For theater-goers seeking a fun night out in America's financial capital, it was always going to be hard to relish a play that reminded them of the economic terrors they encountered in the news each day. With markets in turmoil, unemployment high and economic contagion striking everywhere from Greece to Spain -- and potentially the rest of the word -- Americans proved less than eager to pay up for a theatrical lesson about the perils of greed and corruption in the executive suite.

Sure, it's good to learn these lessons. But in times of trouble, escapism and denial are more appealing -- and Enron wasn't exactly escapist fare, reminding us as it did of how CEOs, bankers, analysts, accountants, lawyers and credulous investors all played their moronic part in the company's downfall.

Just Not in the Mood

Americans also weren't in the mood for a very British interpretation of a very American tragedy. Lucy Prebble, the play's 20-something English author, overstepped in bringing her brand of satire across the pond. In England, where I currently live, anything in the public arena is fair game for humorous mockery. Prime-time TV shows like Mock the Week feature comedians and pundits poking subversive, sardonic fun at politicians and celebs. But in Enron, some of the humor in Prebble's mockery of American society is lost in translation.

For all the talk of a special relationship, the British have an inexhaustible capacity to laugh at Americans. Having lost their empire, they apparently resent the American need to be the biggest and best at everything -- not least because it reminds them that they're no longer top dog. Laughing at Americans is a cheering form of consolation, and it's one reason why Prebble's play did so well in London.

When I saw it there with my English husband, he snickered away with the rest of the British audience at what they consider the absurdity of the thick Texan drawl of Enron's late chairman, Ken Lay. Explaining how Lay's accent reminded the Brits of George Bush and his disastrously gung-ho war on terror, my husband told me, "The theater-going classes in England regard Bush as a buffoon, and Lay comes from that same world of smug American good ol' boys."

In London, the show provided the perfect opportunity to scoff at the hubris and arrogance of the U.S. But transplanted to New York, American audiences were not amused. After seeing Enron, one aggrieved audience member wrote on the theater review site talkinbroadway.com, "How dare we not kneel at the altar of dumb Texan stereotypes, fat rats and gratuitous sex on desks." American viewers were just plain offended.
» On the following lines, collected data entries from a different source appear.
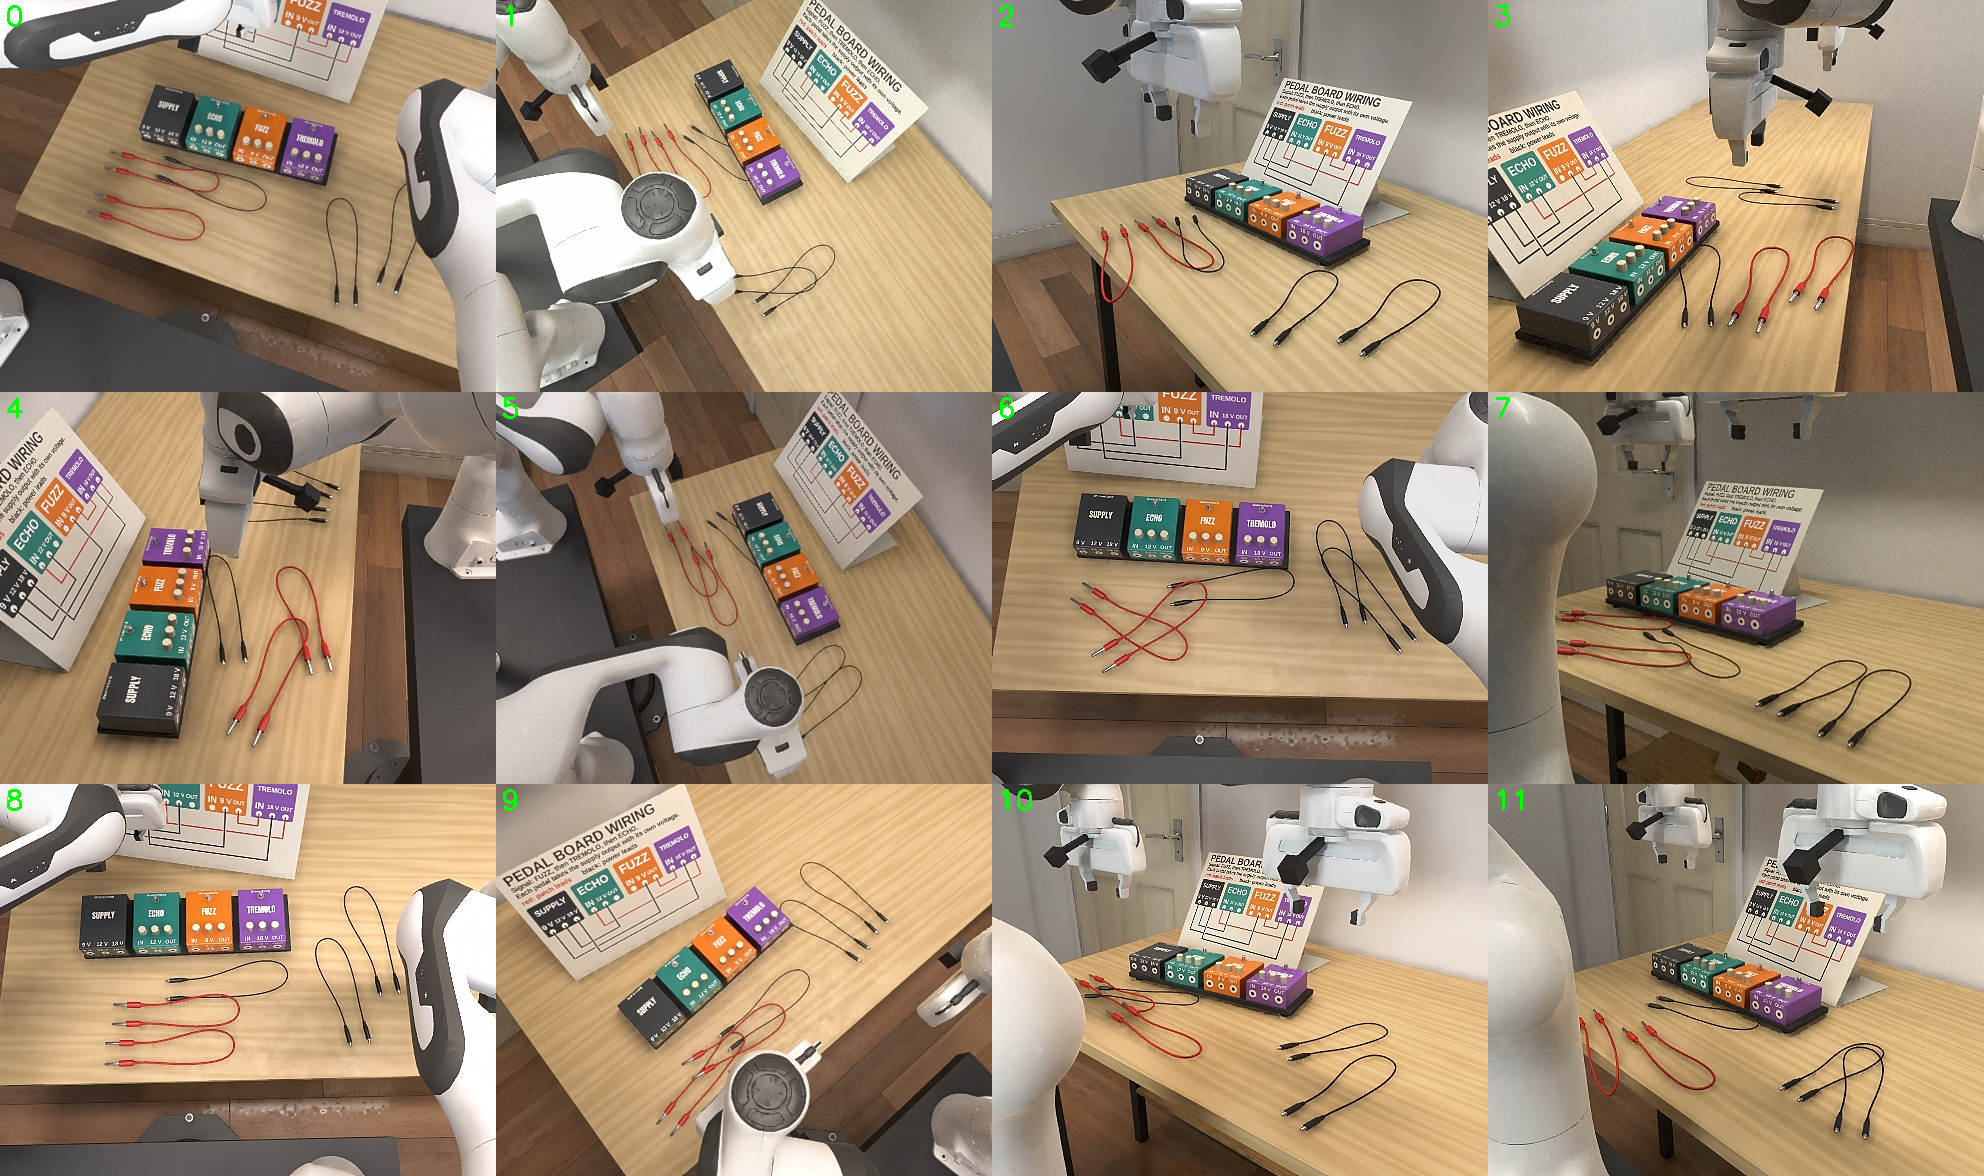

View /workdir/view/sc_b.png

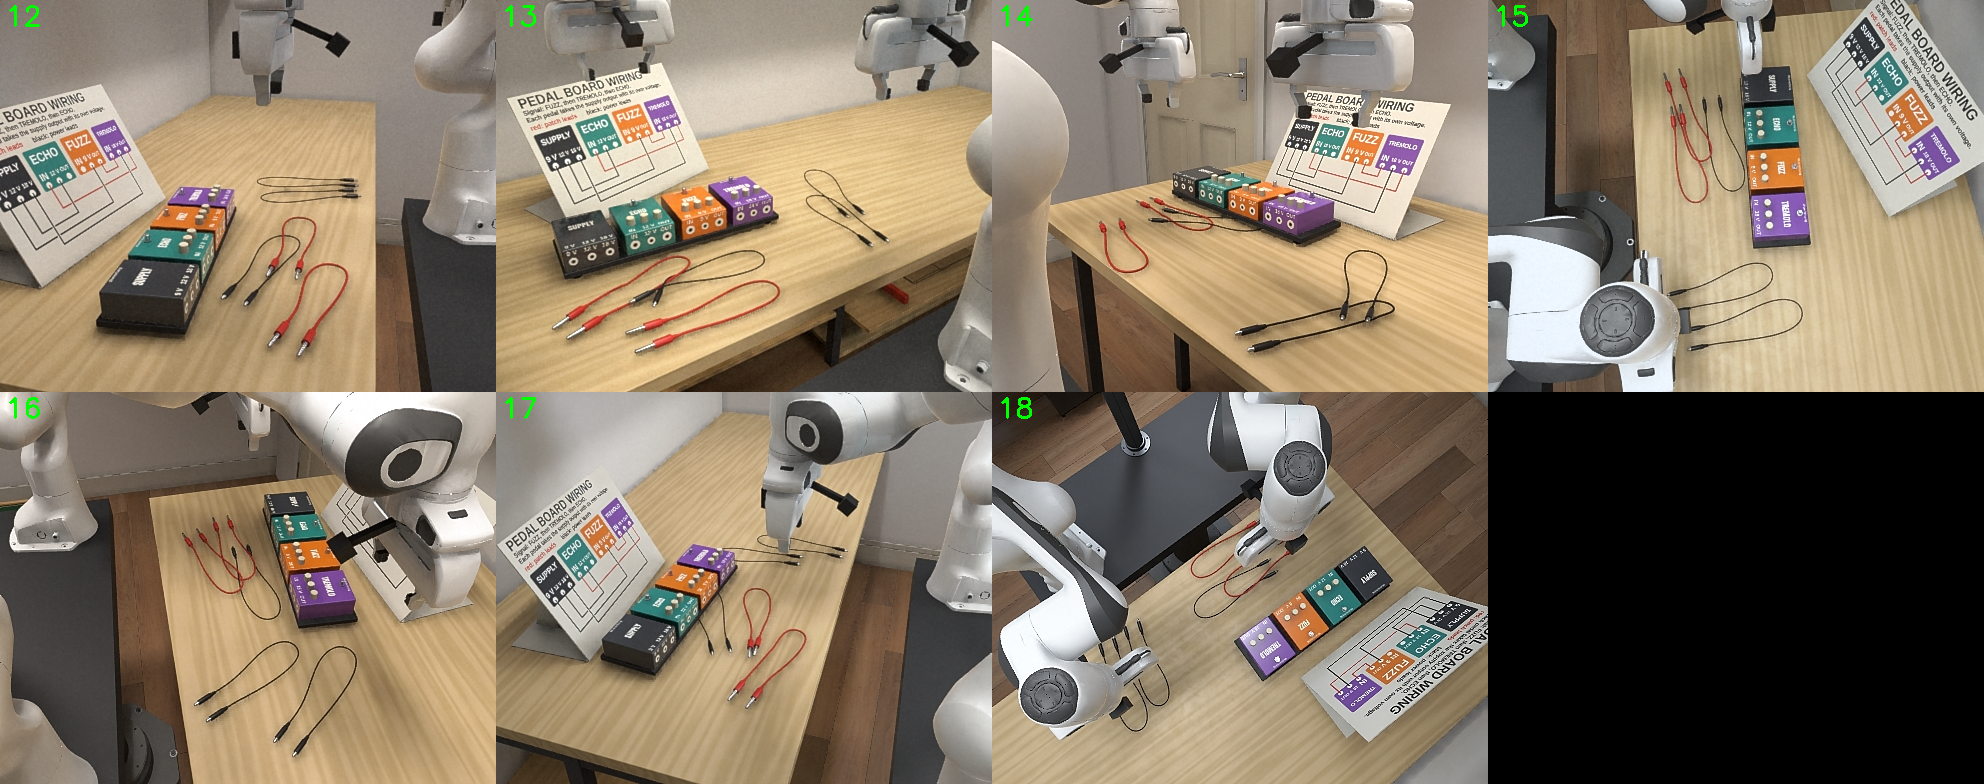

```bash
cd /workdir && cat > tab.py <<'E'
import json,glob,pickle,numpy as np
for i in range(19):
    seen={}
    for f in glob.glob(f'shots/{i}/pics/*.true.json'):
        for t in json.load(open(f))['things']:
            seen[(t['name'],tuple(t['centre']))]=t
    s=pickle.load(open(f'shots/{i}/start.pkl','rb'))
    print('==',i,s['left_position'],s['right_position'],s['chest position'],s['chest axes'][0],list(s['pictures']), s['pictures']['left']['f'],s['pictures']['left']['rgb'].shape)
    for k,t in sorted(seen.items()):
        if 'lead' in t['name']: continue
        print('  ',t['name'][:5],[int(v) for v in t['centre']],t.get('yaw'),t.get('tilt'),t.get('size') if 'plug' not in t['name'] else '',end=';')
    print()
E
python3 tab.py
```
From a £50 ($75) seat in London's Noel Coward theater, broad American accents and over-the-top singing and dancing numbers seem edgy and amusingly stereotypical. There's an entertaining air of exoticism, completely lost on an American audience.

RBS -- The Musical?

Consider the reaction if the situation were reversed: How many British theater-goers would shell out a small fortune for tickets to see an American musical about the rise and fall of the Royal Bank of Scotland, centered on former CEO Sir Fred Goodwin -- a hapless executive the British press now derides as "the world's worst banker." As the story unfolds, Sir Fred brings the venerable, nearly 300-year-old bank to the brink of collapse in Britain's biggest banking crisis in a century. Then, as his reward for a job disastrously done, he secures an annual pension of £650,000 ($1 million) while taxpayers are left holding the bag.

For Brits, there's no question that it'd be a tough sell: The last thing they want to see on the West End is a depressing account of their own financial disasters -- from the near-death experience of RBS to the implosion of Northern Rock. After all, it's much more fun to laugh at the mess that Enron and its ilk have made in America.

Enron's implosion is certainly a remarkable story -- but it's clearly not one that American audiences can bear to watch.